As stated previously, nanotube chirality is important in helping 
determine its potential aid to these devices. Before mass production can
 occur, more research is needed in exploring the significance of tube 
diameter and chirality for transparent conducting films in photovoltaic 
applications. It is expected that the conductivity of the SWNT thin 
films will increase with an increase in CNT length and purity. As stated
 previously, the CNT films are made using randomly oriented bundles of 
CNTs. Ordering these tubes should also increase conductivity, as it will
 minimise scattering losses and improve contact between the nanotubes.
Conducting nanowire networks and metal mesh as flexible transparent electrodes
Figure
 4.  Schematic of metal network based Transparent Conducting Electrodes.
 Electrical transport is through the percolating metal network, while 
optical transmittance is through the voids.
Randomly conducting networks of wires or metal meshes obtained from 
templates are new generation transparent electrodes. In these 
electrodes, nanowire or metal mesh network is charge collector, while 
the voids between them are transparent to light.

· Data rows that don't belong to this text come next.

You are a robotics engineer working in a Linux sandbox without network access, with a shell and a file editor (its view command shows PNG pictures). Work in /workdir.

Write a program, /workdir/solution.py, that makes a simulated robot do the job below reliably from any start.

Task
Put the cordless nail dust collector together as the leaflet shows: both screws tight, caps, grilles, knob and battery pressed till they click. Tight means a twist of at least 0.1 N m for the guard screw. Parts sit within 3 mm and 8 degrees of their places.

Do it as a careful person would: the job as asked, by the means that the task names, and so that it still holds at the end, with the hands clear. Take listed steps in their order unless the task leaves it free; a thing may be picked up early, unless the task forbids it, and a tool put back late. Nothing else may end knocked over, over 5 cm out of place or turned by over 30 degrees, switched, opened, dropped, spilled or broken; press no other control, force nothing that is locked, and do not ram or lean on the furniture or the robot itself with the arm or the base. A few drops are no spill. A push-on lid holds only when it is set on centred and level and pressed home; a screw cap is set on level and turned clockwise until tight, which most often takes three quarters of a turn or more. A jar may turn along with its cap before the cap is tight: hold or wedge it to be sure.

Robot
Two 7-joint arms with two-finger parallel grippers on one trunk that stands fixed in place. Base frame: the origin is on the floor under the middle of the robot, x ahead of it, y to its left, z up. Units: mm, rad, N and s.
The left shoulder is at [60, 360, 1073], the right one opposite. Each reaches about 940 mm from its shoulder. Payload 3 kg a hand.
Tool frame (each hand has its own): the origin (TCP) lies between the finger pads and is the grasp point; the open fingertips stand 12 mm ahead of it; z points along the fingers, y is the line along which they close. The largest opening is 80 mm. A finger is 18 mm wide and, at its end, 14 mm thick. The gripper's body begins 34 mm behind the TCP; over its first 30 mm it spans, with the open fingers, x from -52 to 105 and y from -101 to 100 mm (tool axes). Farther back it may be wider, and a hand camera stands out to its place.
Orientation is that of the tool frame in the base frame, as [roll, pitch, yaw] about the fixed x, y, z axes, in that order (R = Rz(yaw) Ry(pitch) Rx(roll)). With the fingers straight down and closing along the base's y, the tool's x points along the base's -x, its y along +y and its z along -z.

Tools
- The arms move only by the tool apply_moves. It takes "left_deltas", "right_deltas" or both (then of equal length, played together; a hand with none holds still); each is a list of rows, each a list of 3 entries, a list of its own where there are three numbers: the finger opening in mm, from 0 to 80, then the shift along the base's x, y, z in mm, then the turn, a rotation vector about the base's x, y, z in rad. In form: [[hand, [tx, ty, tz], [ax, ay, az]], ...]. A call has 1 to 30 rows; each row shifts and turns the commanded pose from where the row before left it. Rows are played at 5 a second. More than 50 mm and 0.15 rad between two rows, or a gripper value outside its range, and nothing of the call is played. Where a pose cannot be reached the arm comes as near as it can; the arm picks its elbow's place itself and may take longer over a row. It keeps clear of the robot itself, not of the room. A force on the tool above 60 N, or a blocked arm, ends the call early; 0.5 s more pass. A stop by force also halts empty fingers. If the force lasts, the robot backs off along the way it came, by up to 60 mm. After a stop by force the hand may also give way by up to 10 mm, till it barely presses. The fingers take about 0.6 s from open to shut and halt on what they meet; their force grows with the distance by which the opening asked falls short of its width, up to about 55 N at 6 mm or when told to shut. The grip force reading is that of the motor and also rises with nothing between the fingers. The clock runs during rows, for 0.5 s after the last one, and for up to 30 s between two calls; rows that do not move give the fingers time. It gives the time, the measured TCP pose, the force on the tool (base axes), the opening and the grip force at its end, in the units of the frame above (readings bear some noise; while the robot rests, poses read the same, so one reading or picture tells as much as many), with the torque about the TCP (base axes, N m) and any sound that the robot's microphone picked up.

  These are obtained from the deposition of silver or copper nanowires, 
or by depositing metals in templates such as hierarchical patterns of 
random cracks, leaves venation and grain boundaries etc.  These metal 
networks can be made on flexible substrates and can act as flexible 
transparent electrodes.
 For better performance of these conducting network based electrodes, 
optimized density of nanowires has to be used as excess density, leads 
to shadowing losses in solar cells, while the lower density of the 
wires, leads to higher sheet resistance and more recombination losses of
 charge carriers generated in solar cells.